Он торжествовал, как торжествует премированный литератор, обладающий той счастливой степенью бездарности, когда после получения премии он уже никаких сомнений в своей талантливости не испытывает и сыпет эпопеями на полную катушку для пользы родины и человечества.

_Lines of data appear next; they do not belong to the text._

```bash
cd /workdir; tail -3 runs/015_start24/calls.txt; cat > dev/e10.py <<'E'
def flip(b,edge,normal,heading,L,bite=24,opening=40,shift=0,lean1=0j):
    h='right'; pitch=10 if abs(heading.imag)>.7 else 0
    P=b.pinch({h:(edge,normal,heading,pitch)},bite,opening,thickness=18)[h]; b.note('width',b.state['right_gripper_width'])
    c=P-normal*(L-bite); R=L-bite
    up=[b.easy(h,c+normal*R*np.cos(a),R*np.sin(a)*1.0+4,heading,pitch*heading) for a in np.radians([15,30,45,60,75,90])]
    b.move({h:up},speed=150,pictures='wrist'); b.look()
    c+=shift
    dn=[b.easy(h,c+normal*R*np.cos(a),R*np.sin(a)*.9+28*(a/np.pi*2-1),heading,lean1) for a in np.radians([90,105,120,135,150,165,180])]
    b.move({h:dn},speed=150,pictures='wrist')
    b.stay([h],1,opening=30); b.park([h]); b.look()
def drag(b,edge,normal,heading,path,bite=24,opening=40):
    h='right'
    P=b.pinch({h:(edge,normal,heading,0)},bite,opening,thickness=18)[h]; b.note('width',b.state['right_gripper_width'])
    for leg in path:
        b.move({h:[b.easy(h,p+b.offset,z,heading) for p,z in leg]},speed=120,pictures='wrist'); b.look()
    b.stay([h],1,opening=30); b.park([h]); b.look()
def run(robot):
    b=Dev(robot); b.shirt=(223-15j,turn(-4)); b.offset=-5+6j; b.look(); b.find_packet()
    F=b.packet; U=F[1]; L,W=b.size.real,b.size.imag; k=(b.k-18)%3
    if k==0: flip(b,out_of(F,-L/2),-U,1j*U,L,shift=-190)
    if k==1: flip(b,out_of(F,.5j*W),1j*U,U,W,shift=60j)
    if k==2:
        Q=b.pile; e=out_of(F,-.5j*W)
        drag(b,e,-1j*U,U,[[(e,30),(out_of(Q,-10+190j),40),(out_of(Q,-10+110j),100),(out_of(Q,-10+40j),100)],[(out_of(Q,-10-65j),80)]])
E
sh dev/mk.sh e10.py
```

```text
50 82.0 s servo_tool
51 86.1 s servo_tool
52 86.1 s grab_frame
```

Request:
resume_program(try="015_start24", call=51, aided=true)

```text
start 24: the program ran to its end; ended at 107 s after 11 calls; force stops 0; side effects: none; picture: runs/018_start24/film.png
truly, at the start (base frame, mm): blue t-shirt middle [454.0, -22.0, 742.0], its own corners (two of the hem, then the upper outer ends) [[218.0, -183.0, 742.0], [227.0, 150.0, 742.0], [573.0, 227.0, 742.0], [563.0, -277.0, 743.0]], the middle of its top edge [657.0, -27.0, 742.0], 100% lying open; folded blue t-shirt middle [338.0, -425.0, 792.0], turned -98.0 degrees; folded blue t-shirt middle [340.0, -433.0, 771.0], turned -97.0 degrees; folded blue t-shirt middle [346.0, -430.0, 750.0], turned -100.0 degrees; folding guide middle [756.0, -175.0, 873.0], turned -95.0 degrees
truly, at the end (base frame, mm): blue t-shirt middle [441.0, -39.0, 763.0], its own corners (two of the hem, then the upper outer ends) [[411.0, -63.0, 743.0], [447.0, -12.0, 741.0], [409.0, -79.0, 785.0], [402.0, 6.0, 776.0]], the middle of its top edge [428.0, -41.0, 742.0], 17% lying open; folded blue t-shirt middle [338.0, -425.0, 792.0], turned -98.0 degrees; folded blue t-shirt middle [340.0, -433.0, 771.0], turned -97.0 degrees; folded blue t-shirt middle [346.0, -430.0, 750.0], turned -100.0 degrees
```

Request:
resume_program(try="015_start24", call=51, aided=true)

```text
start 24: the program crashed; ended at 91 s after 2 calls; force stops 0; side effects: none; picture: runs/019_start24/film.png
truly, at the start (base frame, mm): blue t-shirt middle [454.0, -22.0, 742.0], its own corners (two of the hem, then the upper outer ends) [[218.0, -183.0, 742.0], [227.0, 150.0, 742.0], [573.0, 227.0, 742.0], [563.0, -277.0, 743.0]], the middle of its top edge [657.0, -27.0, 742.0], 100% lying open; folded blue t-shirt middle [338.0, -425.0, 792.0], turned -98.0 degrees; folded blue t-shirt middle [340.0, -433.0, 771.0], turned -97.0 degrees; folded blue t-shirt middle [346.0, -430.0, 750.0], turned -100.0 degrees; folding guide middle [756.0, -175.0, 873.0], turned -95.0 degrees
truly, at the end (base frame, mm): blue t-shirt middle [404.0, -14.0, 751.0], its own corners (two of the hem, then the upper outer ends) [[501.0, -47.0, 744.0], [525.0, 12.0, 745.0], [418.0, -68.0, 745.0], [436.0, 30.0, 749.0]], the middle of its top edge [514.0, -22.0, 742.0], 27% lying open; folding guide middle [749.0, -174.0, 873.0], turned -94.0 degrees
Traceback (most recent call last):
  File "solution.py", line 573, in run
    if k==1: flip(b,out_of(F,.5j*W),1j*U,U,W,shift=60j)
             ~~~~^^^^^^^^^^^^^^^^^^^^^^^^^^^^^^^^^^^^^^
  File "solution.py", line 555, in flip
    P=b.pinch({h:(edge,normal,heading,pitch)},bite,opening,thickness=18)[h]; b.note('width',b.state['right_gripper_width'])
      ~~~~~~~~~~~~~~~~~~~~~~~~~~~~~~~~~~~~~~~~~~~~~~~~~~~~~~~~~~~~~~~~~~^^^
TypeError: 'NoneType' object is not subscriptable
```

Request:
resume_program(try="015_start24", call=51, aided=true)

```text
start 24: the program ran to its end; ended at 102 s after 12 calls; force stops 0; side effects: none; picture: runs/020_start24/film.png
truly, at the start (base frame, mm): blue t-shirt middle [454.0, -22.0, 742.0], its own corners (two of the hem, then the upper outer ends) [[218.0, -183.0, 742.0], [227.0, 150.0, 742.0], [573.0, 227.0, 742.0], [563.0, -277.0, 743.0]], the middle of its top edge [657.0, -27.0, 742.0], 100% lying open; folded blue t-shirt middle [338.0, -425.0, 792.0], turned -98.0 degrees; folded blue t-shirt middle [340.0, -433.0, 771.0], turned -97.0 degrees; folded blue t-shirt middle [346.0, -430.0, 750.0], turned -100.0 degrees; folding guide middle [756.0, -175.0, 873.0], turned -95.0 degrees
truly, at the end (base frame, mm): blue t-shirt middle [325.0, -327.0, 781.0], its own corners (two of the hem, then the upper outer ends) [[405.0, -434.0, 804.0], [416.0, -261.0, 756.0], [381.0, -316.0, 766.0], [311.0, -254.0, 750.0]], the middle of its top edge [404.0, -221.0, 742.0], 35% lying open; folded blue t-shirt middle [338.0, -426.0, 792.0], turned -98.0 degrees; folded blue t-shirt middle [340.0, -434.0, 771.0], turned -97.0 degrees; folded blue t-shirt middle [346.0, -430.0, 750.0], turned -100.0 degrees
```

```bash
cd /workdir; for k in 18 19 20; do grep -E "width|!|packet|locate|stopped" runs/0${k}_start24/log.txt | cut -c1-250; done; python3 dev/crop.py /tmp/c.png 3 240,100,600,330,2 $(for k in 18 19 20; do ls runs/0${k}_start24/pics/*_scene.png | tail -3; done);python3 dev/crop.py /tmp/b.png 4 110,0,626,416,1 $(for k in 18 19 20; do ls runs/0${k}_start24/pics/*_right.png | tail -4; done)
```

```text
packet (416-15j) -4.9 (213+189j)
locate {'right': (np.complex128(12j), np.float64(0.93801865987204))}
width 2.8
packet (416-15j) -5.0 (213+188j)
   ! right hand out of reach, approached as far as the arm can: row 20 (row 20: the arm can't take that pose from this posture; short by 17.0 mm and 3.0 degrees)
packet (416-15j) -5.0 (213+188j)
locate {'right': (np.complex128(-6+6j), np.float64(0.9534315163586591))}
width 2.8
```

Я медленно спустился в шикарную каюту с двумя кроватями и полутораметровой «Аленушкой», раздумывая о том, что вот первый раз в жизни мне повезло и я встретил великого человека. Ибо только великий человек способен строго и непреклонно десятилетиями следовать в практике за своей философией, за собственными предсказаниями. Абсолютное большинство людей на словах и в мыслях умеют далеко и точно предсказывать, но поступают не так, как это их собственное точное предсказание требует, а по воле обстоятельств и сторонних мнений, а Пескарев всю жизнь за собой следил замечательно, и его философия всегда была в стальном единении с поведением, начиная с того момента, как он перекрестился из Электрона в Елпидифора с легкой руки Старца на зверобойной шхуне «Тюлень». И во мне даже скользнула какая-то радость и гордость по поводу открытия мною совершенно нового типа – «квазидурака». Радость и гордость, правда, немного омрачались тревогой, как у тех ученых, которые открыли реакцию синтеза и заглянули в водородную бомбу, – они ведь и обрадовались, и испугались.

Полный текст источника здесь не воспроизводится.